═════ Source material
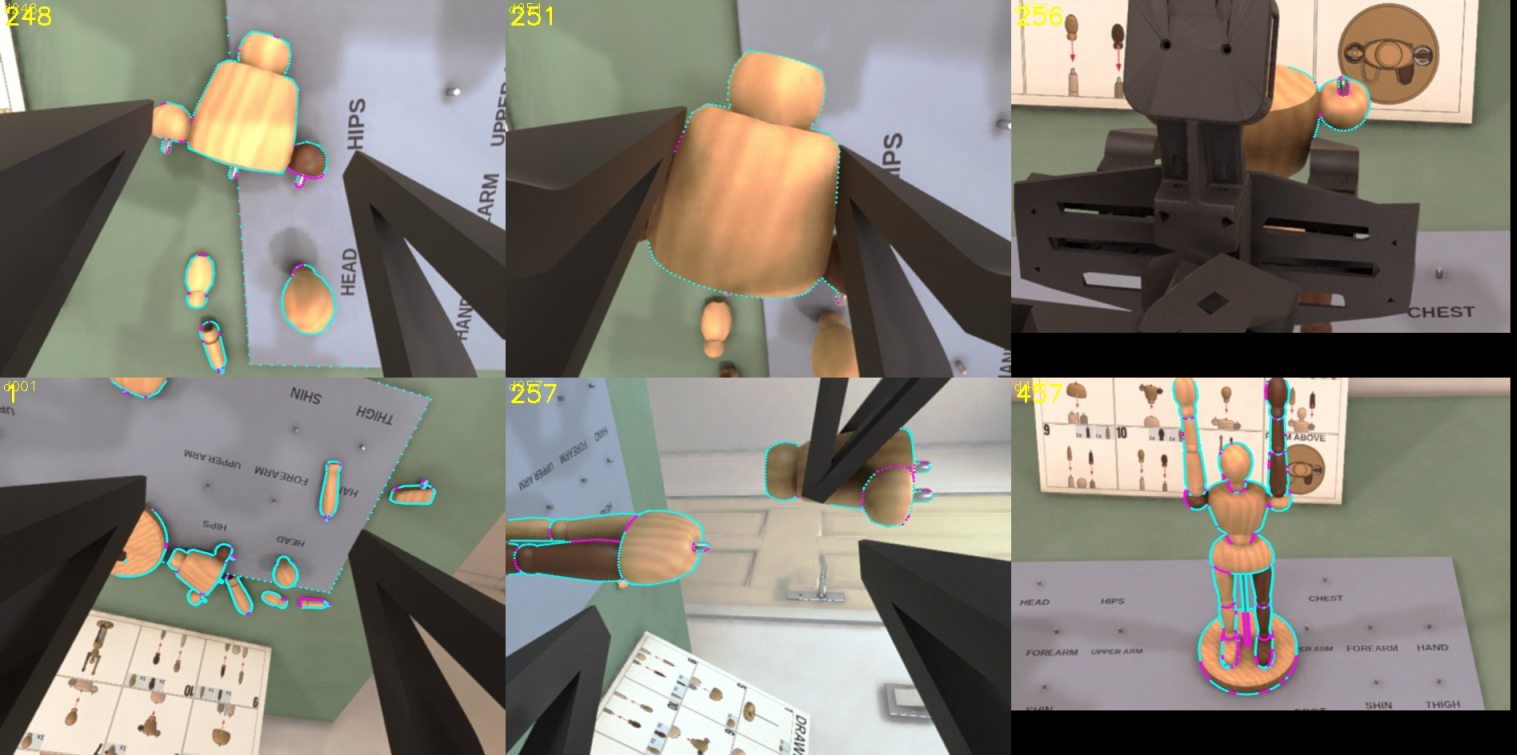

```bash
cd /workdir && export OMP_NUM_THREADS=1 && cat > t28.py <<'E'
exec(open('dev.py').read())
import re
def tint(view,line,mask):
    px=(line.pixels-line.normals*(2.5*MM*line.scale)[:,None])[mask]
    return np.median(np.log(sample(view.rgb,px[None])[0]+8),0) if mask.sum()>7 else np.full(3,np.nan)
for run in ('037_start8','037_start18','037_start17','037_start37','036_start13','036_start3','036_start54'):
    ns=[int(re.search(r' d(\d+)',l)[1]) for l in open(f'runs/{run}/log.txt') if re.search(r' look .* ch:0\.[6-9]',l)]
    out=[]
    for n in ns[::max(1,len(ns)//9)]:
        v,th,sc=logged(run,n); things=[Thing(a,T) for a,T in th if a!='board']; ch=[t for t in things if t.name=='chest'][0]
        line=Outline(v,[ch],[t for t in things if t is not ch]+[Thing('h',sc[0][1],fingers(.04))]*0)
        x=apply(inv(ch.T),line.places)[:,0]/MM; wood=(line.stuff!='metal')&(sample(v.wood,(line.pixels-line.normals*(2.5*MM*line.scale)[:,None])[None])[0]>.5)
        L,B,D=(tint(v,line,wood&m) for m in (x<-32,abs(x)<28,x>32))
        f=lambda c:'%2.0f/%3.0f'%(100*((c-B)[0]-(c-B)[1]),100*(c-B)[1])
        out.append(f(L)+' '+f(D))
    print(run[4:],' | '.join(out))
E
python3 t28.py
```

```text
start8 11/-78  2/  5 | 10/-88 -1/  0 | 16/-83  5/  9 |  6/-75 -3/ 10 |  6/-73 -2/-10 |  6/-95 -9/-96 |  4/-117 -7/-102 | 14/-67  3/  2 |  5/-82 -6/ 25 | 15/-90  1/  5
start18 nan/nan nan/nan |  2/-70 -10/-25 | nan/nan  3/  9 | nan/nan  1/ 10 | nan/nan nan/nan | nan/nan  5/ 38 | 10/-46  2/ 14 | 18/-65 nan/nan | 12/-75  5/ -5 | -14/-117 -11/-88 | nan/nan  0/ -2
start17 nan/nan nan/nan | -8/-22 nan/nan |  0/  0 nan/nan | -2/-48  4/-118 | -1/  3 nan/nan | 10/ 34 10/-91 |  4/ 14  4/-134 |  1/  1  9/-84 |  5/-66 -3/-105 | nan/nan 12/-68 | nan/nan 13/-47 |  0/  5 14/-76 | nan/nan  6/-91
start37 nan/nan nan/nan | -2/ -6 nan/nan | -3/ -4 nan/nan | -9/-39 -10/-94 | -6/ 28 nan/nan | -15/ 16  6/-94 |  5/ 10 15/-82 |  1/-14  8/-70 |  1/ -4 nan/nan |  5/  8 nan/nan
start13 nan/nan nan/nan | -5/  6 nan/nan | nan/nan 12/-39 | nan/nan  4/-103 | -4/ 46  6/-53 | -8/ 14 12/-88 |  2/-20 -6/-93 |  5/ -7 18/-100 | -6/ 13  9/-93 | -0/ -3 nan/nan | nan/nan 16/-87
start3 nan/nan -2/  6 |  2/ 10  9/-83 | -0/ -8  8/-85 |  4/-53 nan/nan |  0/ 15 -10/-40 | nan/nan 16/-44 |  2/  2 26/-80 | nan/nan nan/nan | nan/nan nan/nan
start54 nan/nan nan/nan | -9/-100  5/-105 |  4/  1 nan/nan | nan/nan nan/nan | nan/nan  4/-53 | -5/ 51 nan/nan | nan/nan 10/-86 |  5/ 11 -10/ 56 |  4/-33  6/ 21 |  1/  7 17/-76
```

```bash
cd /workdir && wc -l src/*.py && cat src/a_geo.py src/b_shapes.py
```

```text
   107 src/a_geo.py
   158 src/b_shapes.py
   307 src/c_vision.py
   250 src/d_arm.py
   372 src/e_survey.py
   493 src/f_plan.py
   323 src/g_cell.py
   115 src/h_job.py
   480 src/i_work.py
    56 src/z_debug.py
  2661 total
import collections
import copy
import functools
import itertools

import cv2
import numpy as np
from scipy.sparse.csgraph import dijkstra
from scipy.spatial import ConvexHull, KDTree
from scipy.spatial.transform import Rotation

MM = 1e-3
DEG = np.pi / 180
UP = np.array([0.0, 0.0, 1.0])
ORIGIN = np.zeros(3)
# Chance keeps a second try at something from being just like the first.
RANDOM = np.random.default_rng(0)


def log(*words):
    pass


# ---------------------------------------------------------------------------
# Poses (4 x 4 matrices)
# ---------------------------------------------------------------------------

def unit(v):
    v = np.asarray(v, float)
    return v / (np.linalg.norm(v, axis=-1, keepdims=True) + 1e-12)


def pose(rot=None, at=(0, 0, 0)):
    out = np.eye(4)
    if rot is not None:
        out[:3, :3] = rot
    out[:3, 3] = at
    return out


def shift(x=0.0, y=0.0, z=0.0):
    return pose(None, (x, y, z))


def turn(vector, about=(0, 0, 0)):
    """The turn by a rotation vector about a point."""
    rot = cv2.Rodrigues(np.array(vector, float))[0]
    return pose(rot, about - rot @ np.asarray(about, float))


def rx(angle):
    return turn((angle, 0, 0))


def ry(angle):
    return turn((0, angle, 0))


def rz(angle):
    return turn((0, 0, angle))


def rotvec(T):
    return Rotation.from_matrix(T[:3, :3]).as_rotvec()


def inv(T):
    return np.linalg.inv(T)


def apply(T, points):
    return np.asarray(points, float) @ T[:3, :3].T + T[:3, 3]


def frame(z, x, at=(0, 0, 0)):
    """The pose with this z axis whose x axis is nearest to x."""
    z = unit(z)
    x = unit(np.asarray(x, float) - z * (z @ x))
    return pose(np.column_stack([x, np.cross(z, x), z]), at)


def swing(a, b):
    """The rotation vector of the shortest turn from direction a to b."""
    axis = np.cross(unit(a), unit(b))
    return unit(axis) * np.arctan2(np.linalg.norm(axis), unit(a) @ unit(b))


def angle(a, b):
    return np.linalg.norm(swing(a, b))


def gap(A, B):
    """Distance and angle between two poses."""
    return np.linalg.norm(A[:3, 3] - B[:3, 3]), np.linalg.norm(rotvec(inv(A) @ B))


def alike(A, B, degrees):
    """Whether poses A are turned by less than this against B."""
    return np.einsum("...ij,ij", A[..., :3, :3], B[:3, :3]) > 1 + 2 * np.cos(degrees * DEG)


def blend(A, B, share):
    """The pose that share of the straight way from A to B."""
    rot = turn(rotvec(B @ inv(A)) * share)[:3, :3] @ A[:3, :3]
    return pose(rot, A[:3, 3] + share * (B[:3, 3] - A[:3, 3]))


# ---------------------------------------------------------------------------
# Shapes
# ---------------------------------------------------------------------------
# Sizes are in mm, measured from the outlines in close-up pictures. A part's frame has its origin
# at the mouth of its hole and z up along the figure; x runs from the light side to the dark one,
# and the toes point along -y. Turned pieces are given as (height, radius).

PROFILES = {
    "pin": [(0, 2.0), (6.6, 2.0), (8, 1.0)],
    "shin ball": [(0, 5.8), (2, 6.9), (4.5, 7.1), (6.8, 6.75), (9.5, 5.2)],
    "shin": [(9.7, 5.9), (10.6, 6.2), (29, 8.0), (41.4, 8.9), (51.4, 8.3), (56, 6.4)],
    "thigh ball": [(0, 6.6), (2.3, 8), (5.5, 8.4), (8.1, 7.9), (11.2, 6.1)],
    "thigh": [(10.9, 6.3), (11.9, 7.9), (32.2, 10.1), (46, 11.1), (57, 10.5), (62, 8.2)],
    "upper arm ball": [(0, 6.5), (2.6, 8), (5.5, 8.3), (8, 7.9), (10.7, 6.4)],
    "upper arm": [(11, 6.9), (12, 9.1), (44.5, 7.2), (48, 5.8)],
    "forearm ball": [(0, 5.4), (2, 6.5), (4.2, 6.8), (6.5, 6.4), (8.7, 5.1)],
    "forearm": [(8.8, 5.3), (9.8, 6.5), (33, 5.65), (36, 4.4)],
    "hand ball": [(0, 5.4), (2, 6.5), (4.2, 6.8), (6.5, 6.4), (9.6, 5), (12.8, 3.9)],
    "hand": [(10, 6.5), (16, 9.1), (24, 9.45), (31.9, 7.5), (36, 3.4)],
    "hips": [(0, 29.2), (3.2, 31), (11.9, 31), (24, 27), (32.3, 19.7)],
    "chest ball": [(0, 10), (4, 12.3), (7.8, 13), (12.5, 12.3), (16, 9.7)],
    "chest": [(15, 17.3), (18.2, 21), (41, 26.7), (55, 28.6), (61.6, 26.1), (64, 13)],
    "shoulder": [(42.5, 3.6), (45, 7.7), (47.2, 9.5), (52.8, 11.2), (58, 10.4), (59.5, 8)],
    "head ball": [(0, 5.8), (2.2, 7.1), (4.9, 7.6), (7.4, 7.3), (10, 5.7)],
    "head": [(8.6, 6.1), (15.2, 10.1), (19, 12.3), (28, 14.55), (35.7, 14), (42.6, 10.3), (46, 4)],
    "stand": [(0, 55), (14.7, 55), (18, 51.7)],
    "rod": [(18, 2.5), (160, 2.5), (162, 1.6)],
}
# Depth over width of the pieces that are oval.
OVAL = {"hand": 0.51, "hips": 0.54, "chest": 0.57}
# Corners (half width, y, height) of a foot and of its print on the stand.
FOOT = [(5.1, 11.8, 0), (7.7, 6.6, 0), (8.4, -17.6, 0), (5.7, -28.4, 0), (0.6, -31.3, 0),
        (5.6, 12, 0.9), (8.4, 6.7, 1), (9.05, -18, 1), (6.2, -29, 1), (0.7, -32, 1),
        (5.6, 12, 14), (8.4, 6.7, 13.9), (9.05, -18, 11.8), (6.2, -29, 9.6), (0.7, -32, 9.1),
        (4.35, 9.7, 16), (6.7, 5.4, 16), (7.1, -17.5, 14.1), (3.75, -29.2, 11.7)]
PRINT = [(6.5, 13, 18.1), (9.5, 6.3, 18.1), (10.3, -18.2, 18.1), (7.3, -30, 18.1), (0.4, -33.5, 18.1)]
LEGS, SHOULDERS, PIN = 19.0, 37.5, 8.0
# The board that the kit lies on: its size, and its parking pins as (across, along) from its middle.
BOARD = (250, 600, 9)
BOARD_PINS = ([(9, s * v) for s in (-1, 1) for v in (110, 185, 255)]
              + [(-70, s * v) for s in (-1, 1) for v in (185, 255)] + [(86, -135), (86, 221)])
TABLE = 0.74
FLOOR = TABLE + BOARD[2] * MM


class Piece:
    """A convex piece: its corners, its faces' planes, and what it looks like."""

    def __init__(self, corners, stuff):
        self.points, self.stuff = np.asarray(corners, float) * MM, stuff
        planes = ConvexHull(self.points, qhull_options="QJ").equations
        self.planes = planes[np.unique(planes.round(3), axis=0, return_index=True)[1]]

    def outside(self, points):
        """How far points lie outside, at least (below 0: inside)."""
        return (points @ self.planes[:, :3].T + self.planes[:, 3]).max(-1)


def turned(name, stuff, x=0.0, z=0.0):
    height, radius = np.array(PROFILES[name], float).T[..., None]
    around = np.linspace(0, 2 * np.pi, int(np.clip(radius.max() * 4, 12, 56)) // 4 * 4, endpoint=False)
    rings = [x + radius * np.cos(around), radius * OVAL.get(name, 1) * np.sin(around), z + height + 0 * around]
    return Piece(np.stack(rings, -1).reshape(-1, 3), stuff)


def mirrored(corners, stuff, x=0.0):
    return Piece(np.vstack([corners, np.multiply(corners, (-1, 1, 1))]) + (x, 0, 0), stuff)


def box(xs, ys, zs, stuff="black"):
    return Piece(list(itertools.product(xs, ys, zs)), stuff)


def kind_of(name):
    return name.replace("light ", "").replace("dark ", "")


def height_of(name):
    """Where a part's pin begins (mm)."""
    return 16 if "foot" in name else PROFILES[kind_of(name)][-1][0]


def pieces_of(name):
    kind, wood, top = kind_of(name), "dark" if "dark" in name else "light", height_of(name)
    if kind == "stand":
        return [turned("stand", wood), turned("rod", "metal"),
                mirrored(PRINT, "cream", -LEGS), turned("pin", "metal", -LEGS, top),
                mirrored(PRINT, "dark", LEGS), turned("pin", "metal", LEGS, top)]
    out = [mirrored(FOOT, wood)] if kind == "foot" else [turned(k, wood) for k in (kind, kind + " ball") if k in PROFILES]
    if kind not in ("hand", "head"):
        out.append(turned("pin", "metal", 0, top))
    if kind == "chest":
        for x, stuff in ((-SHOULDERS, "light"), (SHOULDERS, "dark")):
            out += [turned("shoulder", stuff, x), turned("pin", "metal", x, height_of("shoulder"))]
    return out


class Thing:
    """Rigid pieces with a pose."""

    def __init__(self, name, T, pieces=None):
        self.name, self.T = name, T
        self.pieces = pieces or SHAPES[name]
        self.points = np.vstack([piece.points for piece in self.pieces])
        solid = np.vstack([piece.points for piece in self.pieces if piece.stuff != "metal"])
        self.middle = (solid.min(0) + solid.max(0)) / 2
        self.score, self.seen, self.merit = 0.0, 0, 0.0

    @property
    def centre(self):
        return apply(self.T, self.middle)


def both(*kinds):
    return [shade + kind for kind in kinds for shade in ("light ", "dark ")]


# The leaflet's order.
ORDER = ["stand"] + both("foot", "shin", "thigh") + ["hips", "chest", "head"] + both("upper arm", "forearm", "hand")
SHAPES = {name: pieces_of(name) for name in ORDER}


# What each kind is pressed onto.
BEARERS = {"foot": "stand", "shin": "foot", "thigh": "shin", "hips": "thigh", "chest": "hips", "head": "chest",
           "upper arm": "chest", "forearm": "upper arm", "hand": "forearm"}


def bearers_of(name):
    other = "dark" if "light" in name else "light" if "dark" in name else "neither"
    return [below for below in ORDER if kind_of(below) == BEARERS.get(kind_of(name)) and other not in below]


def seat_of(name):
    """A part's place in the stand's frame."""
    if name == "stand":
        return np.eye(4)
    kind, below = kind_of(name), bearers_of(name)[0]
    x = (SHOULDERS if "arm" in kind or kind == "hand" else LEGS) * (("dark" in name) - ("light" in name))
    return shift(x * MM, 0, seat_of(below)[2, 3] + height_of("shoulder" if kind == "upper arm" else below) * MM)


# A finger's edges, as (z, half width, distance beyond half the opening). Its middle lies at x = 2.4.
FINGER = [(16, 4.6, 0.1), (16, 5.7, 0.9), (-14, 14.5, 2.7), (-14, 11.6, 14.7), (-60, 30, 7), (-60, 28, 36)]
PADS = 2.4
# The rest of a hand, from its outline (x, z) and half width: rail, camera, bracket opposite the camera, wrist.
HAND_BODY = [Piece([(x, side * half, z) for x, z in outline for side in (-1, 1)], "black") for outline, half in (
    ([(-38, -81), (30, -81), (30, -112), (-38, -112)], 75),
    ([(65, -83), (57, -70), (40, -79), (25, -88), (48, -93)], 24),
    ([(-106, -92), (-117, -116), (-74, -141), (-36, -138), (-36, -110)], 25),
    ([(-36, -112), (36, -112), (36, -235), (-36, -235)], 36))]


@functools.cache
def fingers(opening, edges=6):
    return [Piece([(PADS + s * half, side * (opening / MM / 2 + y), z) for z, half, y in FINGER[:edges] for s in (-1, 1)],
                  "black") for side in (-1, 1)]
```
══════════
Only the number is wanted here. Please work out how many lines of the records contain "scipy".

3